Somewhat different from other Downsbrough films (AS] IN, AND [BACK, A[S, to name just some shown in Open Archive # 1) here the represented space is fully identified. This makes it theoretically possible (if one would have this want) to trace down on a/the map the places Downsbrough visited with his camera. But above all it underlines an aspect of Downsbrough’s work (current in other films as well) that consists of documenting lived material history: places still there – still ‘on the go’ – but going, disappearing as well. Another difference lies in the mentioning of ‘B/W’ ànd ‘colour’ in the technical specifications above. Indeed, contrary to most Dowsbrough’s films, this one also features colour (A]S and THROUGH does too), albeit in a somewhat ironic and rather teasing way: the concentrated viewer may at some moment discern two full seconds of colour image! Finally, with its 24 minutes running time this is also the longest film since the 1979 The Other Side (25’).

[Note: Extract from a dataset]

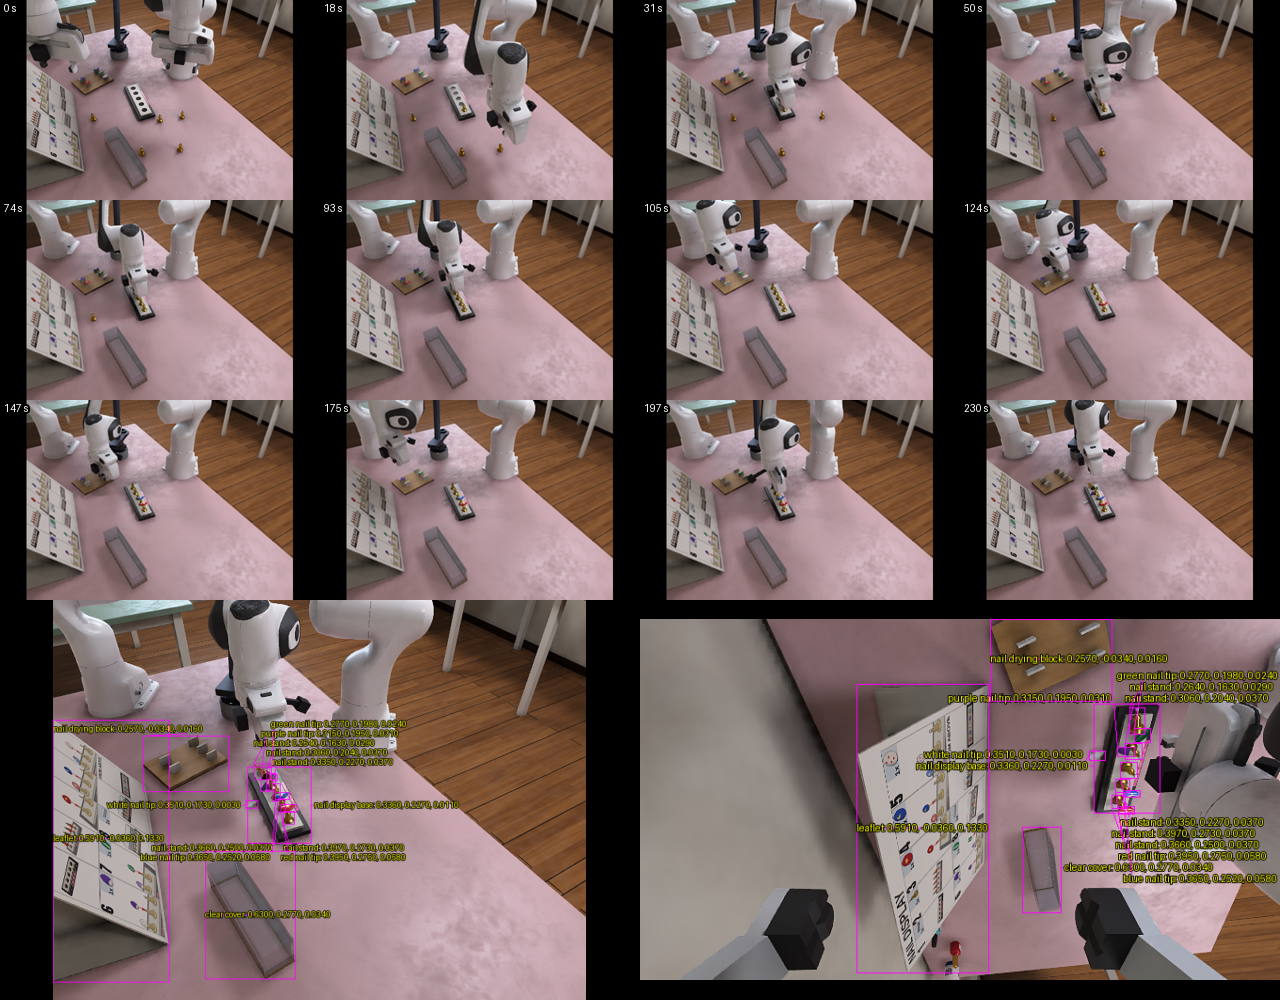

In general the viewer is confronted with comparable Downsbrough ‘worlds’ as the ones preceding this film. As before, the film is made up of space – a represented space as well as a mentally-induced place – and typography and word blocks: the title’s ]AND HERE itself of course or words like AS, seemingly migrating from other Downsbrough films. The film alternates between fixed camera shots, travelling and images filmed from the inside of a car, and one could easily ‘prolong’ some car-shot scenes from for example AND [BACK into this film, or vice versa. Still, not only industrial sites are visited: there are also images from Kent’s cities and villages. With their typical use of bricks, the presence of pubs etc., these places and habitations – contrary to the formally and geo-economically unifying, ‘de-placing’ force of industrial space – are thus identifiable, clearly indicating to the southeast of England and more in particular, to the county of Kent.
But the most important difference with former projects, perhaps indicating a new road taken by Downsbrough, can be discerned, not so much in the use of text and images (or ‘textual images’) but in that of sound. For ] AND HERE Downsbrough uses especially commissioned improvised music, executed by Xavier Garcia Bardon and Benjamin Francart, both members of the Brussels-based jam/shoegaze/trance band Buffle. Music was already used in the very first videos – with (pop) bands like The Spinners or Talking Heads – and some recent films feature music as well, but here the purpose is not only to create a certain atmosphere, but to use the music as a structural and structuring element as well. As is the case with the filmed images, the music is often interrupted quite suddenly – the longest continuous piece of music being only about one minute – than continued. There is a (minimal) musical theme, as is the case in most narrative cinema, but there is also a confrontation and dialogue between sound/music and image/typography.
Similar to the ‘structuralist’ images of Downsbrough’s cinema, the music – positioning itself somewhere between 90s shoegaze, post-rock and improvisation – has a strong emphasis on texture, especially through the use of guitar pedal effects and digital signal processing. At the same time, there’s an industrial side to it, reflecting and reinforcing the industrial landscapes filmed by Downsbrough. Interestingly, the glitch-like noise returning throughout the performance is actually not a real glitch – an electronic slip or short-lived fault in a system, used purposely and creatively in contemporary electronic music – but a pedal-induced loop. In some undercurrent way the creation of sound by using analogue material at times sounding digital (the glitch) reflects the way in which the film’s seeming aloofness – above all stemming from the use of industrial footage and from the strict formal approach – is tempered or dialectically refined, both by the word and language games Downsbrough plays, and by the interest he pays, not only to the spookiness of the industrial landscapes – void of people – but to the much more individualised and localised (if not less empty) cityscapes as well.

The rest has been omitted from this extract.